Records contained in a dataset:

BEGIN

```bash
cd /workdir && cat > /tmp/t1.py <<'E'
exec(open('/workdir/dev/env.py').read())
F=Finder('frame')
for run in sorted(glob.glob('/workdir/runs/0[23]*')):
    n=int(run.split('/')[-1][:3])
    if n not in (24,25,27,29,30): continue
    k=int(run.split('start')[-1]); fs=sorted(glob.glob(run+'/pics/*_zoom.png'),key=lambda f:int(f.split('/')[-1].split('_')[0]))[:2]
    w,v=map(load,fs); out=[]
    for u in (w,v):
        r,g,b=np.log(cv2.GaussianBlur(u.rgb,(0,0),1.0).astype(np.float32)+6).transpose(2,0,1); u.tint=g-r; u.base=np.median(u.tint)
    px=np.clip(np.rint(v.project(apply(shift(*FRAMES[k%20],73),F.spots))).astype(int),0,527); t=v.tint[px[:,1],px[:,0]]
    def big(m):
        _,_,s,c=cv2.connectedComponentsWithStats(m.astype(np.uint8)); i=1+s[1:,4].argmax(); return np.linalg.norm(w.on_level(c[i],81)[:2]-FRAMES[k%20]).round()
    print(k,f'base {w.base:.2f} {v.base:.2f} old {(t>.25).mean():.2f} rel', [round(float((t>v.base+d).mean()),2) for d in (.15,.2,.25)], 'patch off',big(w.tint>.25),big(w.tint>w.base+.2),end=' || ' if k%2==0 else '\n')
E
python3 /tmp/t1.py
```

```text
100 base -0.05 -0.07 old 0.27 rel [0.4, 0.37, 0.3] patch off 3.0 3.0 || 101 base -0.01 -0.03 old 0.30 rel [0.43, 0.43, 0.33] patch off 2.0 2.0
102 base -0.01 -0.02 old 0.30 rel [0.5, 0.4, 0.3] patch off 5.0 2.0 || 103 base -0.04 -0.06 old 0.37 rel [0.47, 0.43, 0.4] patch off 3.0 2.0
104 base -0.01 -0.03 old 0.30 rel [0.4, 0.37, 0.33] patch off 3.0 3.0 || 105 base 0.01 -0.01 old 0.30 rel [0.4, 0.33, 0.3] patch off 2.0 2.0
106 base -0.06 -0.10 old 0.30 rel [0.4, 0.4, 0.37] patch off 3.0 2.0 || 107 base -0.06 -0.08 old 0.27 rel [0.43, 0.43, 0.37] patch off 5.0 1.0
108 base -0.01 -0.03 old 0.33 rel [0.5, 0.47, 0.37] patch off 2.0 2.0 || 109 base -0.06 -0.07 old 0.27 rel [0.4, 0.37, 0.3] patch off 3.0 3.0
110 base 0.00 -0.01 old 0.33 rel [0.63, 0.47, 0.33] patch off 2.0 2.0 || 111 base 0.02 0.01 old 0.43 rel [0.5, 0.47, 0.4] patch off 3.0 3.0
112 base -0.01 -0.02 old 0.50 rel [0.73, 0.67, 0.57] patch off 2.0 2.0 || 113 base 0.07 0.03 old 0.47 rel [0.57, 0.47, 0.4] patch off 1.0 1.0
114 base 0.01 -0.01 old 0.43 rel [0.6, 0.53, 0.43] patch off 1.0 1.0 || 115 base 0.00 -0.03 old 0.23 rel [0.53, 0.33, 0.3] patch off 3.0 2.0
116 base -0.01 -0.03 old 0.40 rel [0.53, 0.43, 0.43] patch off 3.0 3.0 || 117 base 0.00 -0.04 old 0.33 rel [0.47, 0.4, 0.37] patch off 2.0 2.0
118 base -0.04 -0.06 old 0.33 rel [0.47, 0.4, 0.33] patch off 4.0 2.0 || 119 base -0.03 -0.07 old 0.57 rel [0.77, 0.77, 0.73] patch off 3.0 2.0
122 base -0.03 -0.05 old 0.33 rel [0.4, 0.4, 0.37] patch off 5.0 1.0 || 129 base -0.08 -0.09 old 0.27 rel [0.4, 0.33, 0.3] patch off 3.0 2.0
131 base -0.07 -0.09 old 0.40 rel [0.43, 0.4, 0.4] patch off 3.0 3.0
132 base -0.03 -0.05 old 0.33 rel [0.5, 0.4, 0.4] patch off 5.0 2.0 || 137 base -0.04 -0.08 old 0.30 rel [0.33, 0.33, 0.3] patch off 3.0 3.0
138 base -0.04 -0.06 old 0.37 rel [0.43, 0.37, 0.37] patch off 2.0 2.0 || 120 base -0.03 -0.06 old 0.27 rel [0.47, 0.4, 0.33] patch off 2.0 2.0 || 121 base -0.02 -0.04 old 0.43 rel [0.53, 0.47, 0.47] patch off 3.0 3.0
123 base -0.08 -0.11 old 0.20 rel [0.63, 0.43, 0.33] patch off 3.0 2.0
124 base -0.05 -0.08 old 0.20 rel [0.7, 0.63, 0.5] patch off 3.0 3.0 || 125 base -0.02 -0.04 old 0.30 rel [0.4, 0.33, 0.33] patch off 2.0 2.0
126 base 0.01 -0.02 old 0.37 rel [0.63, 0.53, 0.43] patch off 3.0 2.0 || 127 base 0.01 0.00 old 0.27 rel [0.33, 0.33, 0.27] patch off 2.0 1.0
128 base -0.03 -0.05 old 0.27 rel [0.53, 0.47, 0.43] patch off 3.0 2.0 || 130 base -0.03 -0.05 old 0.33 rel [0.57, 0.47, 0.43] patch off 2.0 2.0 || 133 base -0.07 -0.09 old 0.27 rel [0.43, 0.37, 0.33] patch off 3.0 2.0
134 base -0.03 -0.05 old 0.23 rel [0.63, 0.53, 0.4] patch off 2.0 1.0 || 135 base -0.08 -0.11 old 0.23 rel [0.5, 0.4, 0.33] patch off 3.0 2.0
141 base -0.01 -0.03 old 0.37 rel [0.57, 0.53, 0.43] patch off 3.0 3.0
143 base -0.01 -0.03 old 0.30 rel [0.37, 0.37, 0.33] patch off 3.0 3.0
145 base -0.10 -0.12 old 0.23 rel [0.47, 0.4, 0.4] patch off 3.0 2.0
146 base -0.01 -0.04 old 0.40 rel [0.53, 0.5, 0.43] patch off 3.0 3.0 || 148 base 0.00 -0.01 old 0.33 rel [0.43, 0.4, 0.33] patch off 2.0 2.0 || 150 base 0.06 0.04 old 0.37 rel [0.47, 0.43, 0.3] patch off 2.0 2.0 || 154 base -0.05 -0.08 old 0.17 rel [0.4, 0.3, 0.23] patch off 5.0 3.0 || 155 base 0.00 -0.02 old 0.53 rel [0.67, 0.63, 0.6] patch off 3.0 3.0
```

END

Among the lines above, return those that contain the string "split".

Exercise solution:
    n=int(run.split('/')[-1][:3])
    k=int(run.split('start')[-1]); fs=sorted(glob.glob(run+'/pics/*_zoom.png'),key=lambda f:int(f.split('/')[-1].split('_')[0]))[:2]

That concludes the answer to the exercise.